Anche a causa delle polemiche che scatenò a seguito delle movenze proprio del picchiatello di cui sopra, assai simili a una persona portatrice di handicap, dal ’66 ha organizzato “The Jerry Lewis MDA Labor Day Telethon”, ormai decennale programma televisivo presentato dallo stesso Lewis con l’obiettivo di raccogliere fondi a favore della Muscular Dystrophy Association, a sostegno degli ammalati di distrofia muscolare. Per la cronaca, oltre al gotha dei più grandi artisti americani, l’edizione del ’76 vide la riunione, e rappacificazione, con Dean Martin, dopo un dissidio a distanza durato quasi vent’anni.
Più di recente ha anche fondato la Casa della Risata (“House of Laughter” per aiutare i bambini e i giovani affetti dalle malattie più varie o reduci da traumi attraverso il potere terapeutico della risata, è la sua più importante iniziativa è stata il il 19 giugno del 2017 con un gala benefico in onore di Robin Williams, il Patch Adams cinematografico.

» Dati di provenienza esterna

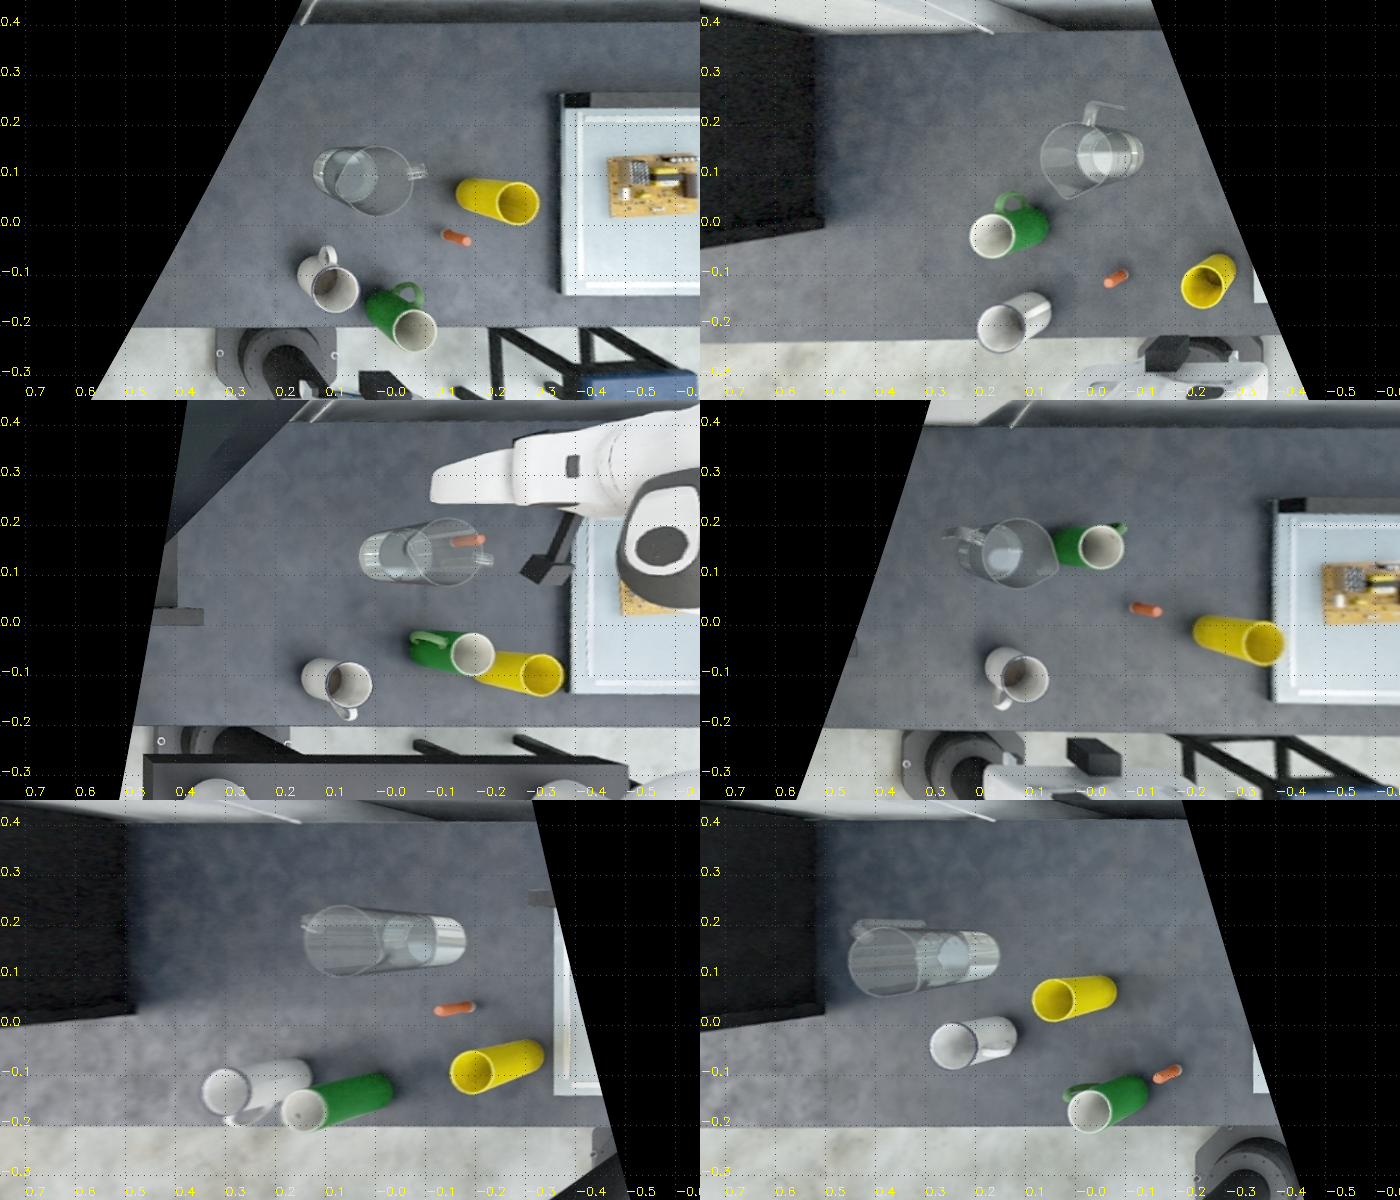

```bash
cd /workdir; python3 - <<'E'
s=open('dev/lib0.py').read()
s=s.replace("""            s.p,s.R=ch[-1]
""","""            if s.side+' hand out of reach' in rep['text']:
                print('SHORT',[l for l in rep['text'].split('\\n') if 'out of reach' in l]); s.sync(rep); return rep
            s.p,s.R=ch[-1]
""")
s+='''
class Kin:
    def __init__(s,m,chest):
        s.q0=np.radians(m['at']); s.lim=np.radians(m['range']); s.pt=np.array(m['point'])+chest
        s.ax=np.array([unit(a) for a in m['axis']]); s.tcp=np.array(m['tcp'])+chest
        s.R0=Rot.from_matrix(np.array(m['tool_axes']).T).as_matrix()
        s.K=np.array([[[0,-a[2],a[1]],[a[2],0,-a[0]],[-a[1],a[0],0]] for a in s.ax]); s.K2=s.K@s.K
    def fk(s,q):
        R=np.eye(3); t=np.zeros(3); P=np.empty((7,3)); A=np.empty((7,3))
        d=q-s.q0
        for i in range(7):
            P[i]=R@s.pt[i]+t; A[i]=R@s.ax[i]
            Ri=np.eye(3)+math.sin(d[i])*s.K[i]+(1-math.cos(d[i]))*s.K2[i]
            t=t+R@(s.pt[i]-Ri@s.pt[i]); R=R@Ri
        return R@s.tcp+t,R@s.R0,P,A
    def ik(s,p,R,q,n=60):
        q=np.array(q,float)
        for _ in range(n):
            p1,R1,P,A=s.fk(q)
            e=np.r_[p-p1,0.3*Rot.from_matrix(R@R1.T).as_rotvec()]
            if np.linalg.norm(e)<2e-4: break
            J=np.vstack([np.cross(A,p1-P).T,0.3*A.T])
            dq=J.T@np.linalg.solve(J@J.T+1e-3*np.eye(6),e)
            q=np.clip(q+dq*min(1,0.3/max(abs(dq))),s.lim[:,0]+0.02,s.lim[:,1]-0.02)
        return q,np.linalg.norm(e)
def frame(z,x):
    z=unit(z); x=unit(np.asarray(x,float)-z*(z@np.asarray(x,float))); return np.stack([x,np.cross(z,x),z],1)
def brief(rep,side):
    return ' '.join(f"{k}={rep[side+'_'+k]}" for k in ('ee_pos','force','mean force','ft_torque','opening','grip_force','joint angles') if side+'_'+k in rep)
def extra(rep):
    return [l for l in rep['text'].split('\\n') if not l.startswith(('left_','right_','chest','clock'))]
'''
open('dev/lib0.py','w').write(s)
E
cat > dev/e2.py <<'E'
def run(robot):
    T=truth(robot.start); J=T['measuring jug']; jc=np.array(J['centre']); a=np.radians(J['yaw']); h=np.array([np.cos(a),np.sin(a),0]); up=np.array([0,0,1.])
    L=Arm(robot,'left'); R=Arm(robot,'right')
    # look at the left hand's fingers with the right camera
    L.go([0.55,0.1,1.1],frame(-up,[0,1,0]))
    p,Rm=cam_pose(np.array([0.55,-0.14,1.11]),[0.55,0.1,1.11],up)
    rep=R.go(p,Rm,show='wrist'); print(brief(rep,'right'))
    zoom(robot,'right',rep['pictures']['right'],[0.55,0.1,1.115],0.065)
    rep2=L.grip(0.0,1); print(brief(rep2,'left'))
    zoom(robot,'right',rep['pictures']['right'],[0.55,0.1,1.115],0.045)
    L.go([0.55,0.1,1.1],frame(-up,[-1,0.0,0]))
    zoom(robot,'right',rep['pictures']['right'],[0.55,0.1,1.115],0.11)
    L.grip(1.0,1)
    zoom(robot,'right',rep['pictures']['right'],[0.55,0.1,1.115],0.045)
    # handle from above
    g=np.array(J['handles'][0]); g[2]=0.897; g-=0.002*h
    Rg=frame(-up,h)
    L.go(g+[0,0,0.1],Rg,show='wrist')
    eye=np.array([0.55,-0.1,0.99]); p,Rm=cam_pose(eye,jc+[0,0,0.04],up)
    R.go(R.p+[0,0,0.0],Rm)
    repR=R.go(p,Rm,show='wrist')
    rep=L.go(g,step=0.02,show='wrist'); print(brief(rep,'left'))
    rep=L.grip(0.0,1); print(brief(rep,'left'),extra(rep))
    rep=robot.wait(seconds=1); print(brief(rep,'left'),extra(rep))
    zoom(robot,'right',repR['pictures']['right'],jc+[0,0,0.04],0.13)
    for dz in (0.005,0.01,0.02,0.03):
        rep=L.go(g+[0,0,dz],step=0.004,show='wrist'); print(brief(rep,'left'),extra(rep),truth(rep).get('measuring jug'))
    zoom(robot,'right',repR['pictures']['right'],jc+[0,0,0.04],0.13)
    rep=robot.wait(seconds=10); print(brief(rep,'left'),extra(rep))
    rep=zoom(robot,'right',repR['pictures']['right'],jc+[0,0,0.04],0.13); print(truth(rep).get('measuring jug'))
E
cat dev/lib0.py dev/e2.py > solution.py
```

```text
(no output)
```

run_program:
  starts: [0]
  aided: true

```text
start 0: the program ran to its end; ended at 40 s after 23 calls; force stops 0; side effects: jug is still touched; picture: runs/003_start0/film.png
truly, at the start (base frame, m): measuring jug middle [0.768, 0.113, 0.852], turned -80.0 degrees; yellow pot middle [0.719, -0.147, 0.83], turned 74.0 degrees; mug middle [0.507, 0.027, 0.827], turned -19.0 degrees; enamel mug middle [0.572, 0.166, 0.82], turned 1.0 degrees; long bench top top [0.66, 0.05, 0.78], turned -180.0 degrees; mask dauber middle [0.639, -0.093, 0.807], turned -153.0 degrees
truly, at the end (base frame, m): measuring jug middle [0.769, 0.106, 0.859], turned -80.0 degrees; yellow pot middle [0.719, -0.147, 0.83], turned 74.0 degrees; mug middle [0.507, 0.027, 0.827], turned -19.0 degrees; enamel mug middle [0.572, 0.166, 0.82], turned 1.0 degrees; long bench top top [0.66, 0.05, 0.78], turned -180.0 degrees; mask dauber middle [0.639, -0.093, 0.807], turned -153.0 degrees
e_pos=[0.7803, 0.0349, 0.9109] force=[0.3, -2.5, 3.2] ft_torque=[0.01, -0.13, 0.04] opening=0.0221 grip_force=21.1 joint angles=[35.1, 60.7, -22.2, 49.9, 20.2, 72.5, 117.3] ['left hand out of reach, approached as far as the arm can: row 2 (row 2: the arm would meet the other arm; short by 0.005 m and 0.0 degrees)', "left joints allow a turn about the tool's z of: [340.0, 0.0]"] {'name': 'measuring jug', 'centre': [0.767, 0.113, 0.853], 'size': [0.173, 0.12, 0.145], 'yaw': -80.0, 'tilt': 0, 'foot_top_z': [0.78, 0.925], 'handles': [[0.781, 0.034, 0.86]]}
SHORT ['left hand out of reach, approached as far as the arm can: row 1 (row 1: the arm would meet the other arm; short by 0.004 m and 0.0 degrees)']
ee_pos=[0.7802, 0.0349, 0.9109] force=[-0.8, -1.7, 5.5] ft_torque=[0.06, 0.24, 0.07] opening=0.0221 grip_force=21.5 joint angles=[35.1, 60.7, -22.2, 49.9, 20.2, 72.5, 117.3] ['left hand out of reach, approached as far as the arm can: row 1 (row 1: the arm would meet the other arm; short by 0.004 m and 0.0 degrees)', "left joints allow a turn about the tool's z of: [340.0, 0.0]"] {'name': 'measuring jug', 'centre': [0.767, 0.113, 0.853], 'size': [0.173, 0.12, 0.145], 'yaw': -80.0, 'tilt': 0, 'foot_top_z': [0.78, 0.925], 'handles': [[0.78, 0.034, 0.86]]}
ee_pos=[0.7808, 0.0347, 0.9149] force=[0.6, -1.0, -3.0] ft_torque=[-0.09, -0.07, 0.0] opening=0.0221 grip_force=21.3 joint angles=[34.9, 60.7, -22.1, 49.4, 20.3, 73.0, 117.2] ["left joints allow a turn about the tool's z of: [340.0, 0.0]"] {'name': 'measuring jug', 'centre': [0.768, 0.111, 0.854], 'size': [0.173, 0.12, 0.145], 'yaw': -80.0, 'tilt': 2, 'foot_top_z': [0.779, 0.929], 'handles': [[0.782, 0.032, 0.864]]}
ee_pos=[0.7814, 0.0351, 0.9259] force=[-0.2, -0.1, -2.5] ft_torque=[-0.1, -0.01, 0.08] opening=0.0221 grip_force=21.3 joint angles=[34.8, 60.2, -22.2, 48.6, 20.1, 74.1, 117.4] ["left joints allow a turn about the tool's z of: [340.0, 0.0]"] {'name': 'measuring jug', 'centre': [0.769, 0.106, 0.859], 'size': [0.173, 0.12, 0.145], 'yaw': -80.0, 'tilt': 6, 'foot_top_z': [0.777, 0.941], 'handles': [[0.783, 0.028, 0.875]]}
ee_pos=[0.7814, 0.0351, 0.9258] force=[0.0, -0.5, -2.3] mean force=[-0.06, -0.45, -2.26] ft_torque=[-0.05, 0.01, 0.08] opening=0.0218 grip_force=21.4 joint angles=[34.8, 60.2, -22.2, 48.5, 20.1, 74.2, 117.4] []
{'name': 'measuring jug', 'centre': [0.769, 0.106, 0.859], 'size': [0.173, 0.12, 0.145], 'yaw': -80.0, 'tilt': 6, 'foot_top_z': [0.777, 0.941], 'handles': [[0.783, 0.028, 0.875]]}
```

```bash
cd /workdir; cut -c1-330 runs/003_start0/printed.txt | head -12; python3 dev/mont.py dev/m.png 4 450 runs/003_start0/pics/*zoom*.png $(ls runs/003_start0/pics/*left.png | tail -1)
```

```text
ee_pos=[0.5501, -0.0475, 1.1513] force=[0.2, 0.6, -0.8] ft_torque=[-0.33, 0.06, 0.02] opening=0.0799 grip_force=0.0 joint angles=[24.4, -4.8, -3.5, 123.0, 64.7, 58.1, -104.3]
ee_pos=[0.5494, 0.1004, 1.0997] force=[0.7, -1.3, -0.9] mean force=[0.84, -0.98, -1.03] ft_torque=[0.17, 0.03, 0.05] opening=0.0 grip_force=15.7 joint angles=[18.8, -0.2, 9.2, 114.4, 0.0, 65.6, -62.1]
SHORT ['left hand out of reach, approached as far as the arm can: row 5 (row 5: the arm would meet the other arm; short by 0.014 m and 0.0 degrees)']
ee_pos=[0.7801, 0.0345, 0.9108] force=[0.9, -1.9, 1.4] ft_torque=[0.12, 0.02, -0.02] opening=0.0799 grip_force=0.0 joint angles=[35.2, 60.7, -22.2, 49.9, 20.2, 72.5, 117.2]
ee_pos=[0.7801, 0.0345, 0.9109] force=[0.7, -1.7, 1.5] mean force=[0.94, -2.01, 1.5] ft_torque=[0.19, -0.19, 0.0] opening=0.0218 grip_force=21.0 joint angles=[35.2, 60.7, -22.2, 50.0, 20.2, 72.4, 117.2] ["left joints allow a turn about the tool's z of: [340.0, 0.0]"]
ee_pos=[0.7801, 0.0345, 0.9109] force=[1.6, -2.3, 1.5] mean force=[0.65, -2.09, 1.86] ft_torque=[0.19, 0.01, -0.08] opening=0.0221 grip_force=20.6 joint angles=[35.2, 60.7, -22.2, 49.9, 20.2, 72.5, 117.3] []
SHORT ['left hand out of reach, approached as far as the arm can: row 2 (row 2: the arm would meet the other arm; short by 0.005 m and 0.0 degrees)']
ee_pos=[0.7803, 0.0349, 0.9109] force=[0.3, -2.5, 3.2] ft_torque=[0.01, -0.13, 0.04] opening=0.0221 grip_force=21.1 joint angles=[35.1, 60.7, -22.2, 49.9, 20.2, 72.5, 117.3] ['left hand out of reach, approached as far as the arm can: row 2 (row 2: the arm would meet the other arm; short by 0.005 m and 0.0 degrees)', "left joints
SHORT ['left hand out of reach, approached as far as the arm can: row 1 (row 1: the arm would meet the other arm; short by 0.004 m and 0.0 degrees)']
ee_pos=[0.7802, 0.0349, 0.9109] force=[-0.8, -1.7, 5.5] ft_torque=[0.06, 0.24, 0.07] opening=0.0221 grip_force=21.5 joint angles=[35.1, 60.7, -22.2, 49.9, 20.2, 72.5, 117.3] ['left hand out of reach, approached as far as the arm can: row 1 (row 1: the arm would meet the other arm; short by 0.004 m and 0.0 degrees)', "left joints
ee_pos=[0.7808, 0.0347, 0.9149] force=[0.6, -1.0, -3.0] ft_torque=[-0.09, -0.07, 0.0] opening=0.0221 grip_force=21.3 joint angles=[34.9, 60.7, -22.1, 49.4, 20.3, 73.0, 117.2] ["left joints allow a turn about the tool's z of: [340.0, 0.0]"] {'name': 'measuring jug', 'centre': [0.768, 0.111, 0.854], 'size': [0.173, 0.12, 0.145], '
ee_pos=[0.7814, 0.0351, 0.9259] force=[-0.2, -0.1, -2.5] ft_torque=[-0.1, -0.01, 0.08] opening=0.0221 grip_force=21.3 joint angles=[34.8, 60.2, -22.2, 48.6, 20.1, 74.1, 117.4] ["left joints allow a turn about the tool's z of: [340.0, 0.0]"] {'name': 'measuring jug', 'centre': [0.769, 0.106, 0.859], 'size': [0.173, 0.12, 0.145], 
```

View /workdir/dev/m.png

Con il passaggio nella cosiddetta terza età, che ha anche visto nella sua vita privata divorzi e l’insorgere di malattie piuttosto serie, il suo personaggio era divenuto decisamente più serio. Sotto questa prospettiva è stata geniale la sua partecipazione come coprotagonista, insieme a Robert de Niro, diretti da Martin Scorsese nello straordinario “Re per una notte”. Nella storia, dai risvolti quasi thriller, l’attore interpreta il ruolo di un celebre comico, presentatore di un celebre programma televisivo, suo alter ego sia sotto i riflettori che nella vita privata, oggetto dalle attenzioni decisamente paranoiche di un suo accanito fan, nei panni di De Niro, oggi più che mai metafora di quel quarto d’ora di celebrità profetizzata da Warhol e da ottenere evidentemente a tutti costi.
Volendo aggiungere anche una piccola curiosità, Lewis divenne protagonista di un fumetto “The Adventures of Dean Martin and Jerry Lewis”, edita nel ’52 dalla DC Comics, e successivamente star di un cartone animato “Jerry Lewis Show” (il cui titolo originale era “Will the Real Jerry Lewis Please Sit Down”, ndr), prodotto da Filmation dal ’70 al ’72, e trasmesso in Italia a cavallo tra gli anni ’70 e ’80.